Our Global Realignment
 
During fiscal 2006, we regionalized the activities associated with our European and Asian businesses, including: the transfer of rights of existing franchise agreements; the ability to grant future franchise agreements; and utilization of our intellectual property assets in EMEA/APAC, in new European and Asian holding companies.
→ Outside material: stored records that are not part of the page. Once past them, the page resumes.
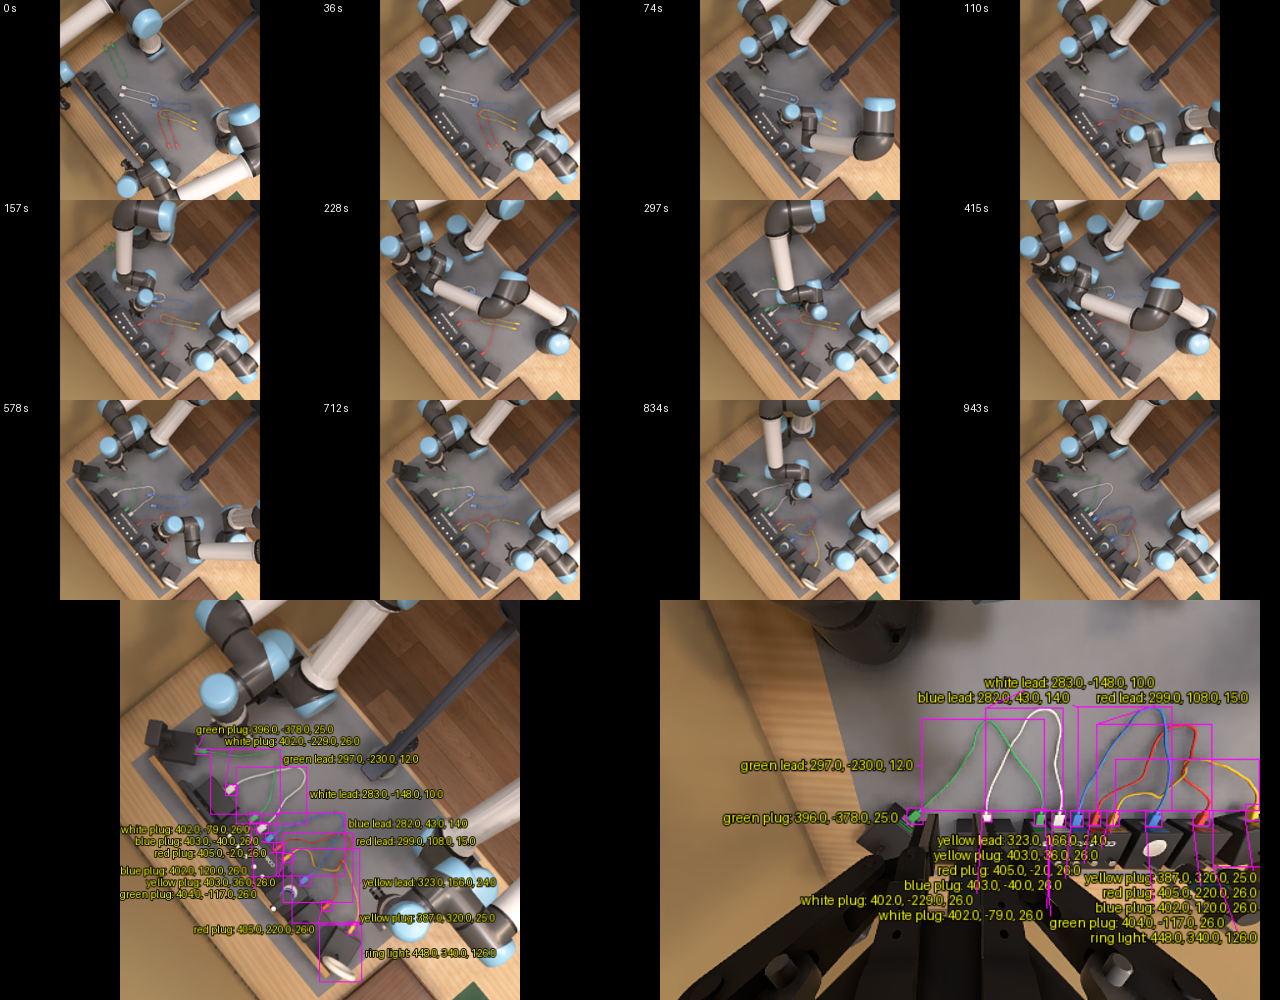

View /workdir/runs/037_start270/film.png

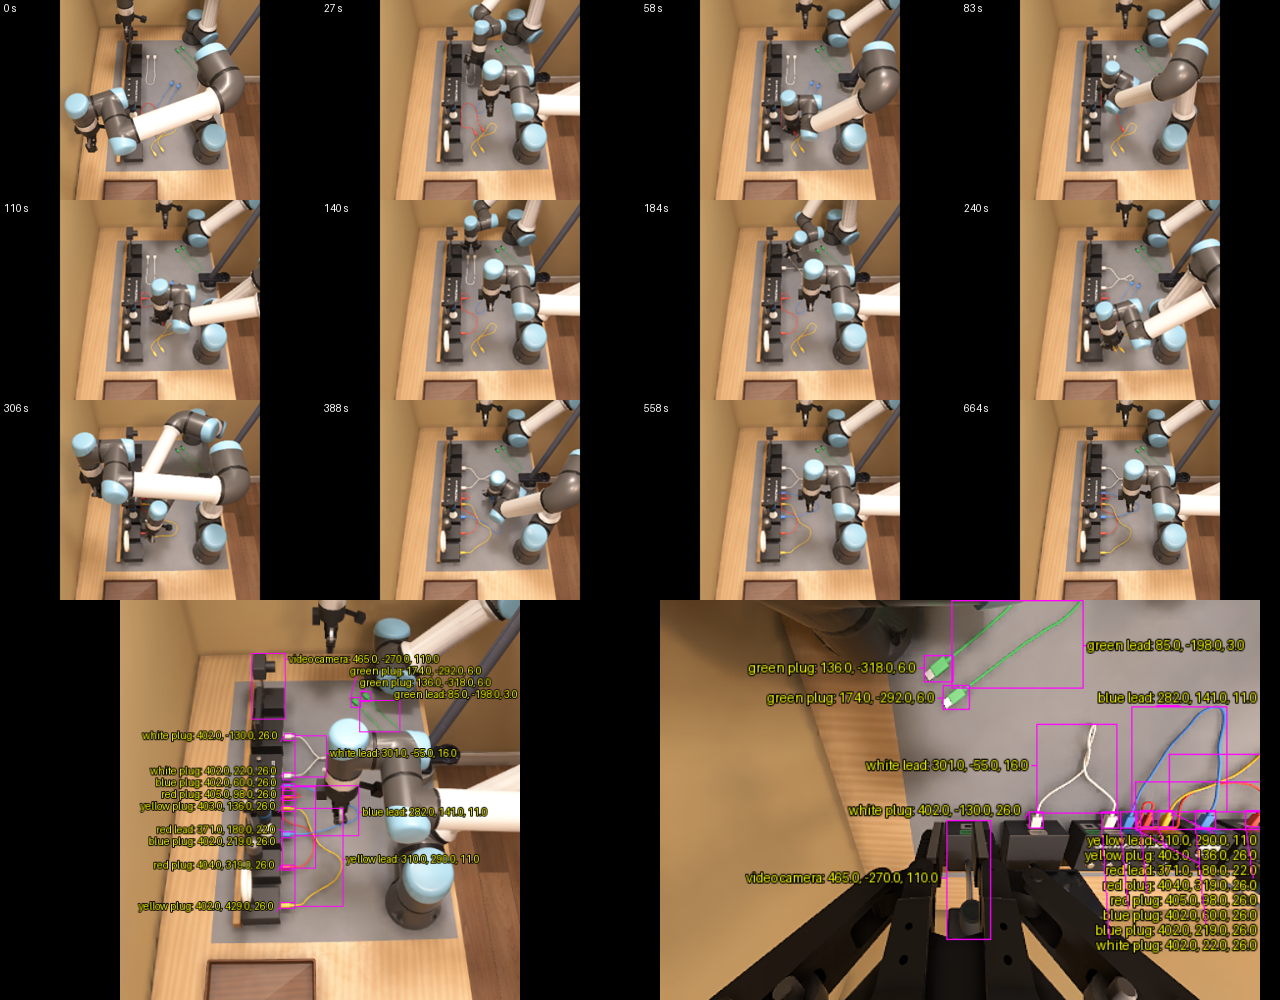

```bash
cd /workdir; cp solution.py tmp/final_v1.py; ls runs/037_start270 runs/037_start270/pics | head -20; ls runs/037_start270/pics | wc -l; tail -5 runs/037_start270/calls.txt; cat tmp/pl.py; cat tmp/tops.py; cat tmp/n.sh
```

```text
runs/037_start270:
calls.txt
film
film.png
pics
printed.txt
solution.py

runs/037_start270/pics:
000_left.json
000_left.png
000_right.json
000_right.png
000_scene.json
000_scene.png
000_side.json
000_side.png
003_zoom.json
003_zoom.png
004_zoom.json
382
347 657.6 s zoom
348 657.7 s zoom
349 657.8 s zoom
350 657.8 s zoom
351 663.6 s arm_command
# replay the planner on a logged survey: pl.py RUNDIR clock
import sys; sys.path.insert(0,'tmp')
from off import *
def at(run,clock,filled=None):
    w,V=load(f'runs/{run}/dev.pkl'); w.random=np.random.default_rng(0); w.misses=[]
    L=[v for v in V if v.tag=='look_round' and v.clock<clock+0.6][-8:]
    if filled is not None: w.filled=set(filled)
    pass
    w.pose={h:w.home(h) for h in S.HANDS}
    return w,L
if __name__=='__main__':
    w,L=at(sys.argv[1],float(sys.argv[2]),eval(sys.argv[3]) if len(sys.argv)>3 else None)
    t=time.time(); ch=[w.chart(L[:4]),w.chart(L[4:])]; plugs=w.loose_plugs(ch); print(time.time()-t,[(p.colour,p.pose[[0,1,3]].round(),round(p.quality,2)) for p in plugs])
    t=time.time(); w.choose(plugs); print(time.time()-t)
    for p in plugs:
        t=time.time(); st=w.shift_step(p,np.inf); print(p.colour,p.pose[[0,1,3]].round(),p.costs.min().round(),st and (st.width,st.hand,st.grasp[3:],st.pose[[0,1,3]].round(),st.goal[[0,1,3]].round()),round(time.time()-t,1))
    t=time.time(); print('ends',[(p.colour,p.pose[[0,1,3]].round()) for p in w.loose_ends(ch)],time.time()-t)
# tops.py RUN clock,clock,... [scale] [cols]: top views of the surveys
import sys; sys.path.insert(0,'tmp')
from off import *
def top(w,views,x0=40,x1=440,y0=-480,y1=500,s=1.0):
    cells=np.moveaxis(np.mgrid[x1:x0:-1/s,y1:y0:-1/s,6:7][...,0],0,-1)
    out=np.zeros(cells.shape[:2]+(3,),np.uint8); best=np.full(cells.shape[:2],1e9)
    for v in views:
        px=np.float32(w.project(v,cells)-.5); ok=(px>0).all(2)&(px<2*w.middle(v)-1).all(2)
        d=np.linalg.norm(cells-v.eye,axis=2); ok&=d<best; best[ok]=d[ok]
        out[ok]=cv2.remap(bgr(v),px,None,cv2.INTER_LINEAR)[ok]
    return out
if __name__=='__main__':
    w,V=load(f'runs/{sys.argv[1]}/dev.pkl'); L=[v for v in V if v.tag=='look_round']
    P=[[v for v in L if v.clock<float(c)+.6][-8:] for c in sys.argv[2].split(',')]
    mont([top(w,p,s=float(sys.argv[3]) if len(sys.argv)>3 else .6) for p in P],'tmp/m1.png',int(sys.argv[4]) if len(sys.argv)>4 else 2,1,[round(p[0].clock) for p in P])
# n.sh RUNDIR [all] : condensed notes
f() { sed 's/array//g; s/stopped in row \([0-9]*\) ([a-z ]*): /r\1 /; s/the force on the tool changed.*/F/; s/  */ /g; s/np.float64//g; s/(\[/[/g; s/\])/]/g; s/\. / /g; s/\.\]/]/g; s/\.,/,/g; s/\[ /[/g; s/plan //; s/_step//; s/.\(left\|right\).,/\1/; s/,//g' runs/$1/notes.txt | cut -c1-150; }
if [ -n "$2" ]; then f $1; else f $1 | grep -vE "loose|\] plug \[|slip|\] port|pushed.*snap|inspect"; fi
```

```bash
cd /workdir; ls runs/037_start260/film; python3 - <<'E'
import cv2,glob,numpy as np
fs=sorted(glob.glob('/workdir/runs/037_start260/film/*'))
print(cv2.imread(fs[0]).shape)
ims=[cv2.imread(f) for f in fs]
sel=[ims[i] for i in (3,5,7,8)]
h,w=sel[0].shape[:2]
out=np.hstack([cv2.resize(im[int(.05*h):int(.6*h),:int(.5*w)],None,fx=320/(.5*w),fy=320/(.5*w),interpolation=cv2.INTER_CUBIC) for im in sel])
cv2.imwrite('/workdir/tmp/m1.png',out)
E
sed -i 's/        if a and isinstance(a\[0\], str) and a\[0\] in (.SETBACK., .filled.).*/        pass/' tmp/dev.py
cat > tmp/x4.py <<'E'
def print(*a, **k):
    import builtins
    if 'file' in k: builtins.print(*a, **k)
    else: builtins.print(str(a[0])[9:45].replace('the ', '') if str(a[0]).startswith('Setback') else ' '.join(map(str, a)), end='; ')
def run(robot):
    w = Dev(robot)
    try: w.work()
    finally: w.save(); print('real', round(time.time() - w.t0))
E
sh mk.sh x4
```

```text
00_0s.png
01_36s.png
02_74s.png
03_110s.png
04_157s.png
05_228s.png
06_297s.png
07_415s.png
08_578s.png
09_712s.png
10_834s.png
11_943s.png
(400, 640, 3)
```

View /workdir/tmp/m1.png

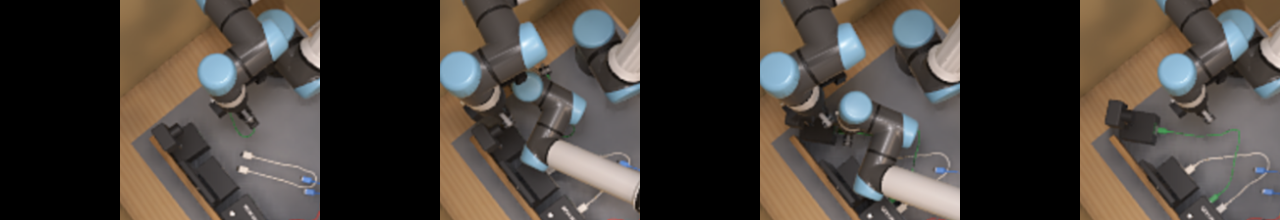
In connection with our global realignment of our European and Asian businesses, and the resulting corporate restructuring, we incurred costs of $4 million and $10 million in fiscal 2007 and fiscal 2006, respectively, consisting primarily of consulting and severance-related costs, which included severance payments, outplacement services and relocation costs.
 
Results of Operations
 
The following table presents our results of operations for the periods indicated:
 
                                         
    For the Fiscal Years Ended June 30,  
    2008     2007     2006  
                Increase/
          Increase/
 
    Amount     Amount     (Decrease)     Amount     (Decrease)  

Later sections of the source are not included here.